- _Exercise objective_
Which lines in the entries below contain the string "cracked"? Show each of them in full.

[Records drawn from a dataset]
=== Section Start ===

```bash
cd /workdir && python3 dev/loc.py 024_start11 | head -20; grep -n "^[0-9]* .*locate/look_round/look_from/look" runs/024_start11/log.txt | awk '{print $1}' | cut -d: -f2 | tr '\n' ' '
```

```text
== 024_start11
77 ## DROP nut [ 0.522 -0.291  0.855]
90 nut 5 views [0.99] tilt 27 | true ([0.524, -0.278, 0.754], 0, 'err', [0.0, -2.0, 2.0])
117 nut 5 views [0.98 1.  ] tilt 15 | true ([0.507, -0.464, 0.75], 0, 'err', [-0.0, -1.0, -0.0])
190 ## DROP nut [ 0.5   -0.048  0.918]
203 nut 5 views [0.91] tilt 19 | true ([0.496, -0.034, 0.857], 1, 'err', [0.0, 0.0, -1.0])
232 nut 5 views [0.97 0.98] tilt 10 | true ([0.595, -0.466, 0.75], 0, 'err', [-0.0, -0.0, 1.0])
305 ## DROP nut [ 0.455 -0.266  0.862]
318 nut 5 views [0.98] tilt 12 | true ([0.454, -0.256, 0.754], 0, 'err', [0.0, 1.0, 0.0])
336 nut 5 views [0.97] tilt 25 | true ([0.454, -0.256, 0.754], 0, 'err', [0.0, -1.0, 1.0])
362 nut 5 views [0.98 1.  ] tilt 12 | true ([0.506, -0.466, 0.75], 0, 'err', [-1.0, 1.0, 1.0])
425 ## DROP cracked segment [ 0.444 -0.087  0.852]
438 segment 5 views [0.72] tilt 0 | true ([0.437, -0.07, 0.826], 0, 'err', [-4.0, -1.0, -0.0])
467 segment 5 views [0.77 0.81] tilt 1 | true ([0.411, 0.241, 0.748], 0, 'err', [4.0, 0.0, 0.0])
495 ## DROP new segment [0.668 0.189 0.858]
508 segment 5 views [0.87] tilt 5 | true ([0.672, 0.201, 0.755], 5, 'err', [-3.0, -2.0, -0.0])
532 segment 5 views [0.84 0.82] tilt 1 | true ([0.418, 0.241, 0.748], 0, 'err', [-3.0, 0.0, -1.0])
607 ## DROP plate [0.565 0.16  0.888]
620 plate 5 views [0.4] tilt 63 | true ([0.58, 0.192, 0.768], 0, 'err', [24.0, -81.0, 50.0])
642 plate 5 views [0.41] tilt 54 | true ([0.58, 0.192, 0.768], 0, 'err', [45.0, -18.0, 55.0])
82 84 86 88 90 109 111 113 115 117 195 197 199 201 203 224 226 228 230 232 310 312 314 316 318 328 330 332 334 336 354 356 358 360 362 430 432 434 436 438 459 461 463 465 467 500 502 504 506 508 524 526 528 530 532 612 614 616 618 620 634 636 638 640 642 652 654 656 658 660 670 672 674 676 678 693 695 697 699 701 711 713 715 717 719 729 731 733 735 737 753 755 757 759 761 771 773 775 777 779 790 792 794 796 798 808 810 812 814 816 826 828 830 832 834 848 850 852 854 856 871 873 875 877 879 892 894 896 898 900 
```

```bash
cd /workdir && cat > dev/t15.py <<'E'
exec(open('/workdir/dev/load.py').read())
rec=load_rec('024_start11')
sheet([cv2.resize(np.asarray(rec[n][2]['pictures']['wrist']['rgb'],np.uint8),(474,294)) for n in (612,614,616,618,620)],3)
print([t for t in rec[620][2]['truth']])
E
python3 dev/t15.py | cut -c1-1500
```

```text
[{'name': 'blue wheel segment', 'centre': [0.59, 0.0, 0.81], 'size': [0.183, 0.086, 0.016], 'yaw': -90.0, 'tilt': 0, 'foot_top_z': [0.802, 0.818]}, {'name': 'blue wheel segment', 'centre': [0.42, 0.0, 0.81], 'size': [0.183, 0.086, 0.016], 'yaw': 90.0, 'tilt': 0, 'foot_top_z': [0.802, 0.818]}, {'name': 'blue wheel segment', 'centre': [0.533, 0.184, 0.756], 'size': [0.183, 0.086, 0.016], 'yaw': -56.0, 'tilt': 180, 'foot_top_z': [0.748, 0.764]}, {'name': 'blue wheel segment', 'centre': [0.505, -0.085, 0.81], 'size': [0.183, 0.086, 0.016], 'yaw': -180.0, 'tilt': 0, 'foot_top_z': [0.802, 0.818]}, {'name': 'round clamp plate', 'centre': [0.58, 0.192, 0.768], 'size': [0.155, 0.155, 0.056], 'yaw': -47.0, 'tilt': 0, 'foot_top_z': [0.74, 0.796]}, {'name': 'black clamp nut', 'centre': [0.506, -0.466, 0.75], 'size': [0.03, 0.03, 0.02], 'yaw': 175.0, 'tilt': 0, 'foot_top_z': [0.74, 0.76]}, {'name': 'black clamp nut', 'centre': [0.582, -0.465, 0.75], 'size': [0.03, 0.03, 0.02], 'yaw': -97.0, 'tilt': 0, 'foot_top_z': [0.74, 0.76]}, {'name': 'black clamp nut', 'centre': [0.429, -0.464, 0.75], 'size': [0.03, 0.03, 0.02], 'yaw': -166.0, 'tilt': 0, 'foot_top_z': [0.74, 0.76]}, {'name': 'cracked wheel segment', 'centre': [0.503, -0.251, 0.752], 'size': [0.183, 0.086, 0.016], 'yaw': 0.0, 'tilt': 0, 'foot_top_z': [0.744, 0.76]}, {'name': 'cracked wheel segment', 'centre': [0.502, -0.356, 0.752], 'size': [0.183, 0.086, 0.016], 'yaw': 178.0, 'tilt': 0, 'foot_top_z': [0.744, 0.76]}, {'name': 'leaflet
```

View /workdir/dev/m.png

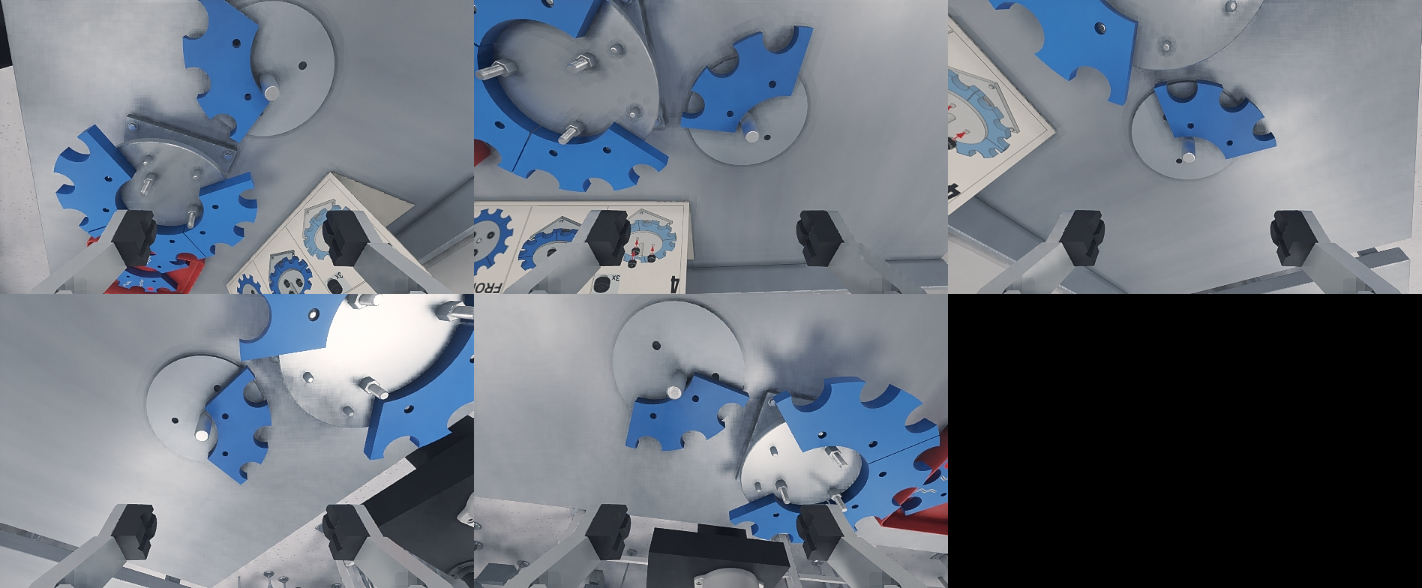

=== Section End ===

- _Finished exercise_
425 ## DROP cracked segment [ 0.444 -0.087  0.852]
[{'name': 'blue wheel segment', 'centre': [0.59, 0.0, 0.81], 'size': [0.183, 0.086, 0.016], 'yaw': -90.0, 'tilt': 0, 'foot_top_z': [0.802, 0.818]}, {'name': 'blue wheel segment', 'centre': [0.42, 0.0, 0.81], 'size': [0.183, 0.086, 0.016], 'yaw': 90.0, 'tilt': 0, 'foot_top_z': [0.802, 0.818]}, {'name': 'blue wheel segment', 'centre': [0.533, 0.184, 0.756], 'size': [0.183, 0.086, 0.016], 'yaw': -56.0, 'tilt': 180, 'foot_top_z': [0.748, 0.764]}, {'name': 'blue wheel segment', 'centre': [0.505, -0.085, 0.81], 'size': [0.183, 0.086, 0.016], 'yaw': -180.0, 'tilt': 0, 'foot_top_z': [0.802, 0.818]}, {'name': 'round clamp plate', 'centre': [0.58, 0.192, 0.768], 'size': [0.155, 0.155, 0.056], 'yaw': -47.0, 'tilt': 0, 'foot_top_z': [0.74, 0.796]}, {'name': 'black clamp nut', 'centre': [0.506, -0.466, 0.75], 'size': [0.03, 0.03, 0.02], 'yaw': 175.0, 'tilt': 0, 'foot_top_z': [0.74, 0.76]}, {'name': 'black clamp nut', 'centre': [0.582, -0.465, 0.75], 'size': [0.03, 0.03, 0.02], 'yaw': -97.0, 'tilt': 0, 'foot_top_z': [0.74, 0.76]}, {'name': 'black clamp nut', 'centre': [0.429, -0.464, 0.75], 'size': [0.03, 0.03, 0.02], 'yaw': -166.0, 'tilt': 0, 'foot_top_z': [0.74, 0.76]}, {'name': 'cracked wheel segment', 'centre': [0.503, -0.251, 0.752], 'size': [0.183, 0.086, 0.016], 'yaw': 0.0, 'tilt': 0, 'foot_top_z': [0.744, 0.76]}, {'name': 'cracked wheel segment', 'centre': [0.502, -0.356, 0.752], 'size': [0.183, 0.086, 0.016], 'yaw': 178.0, 'tilt': 0, 'foot_top_z': [0.744, 0.76]}, {'name': 'leaflet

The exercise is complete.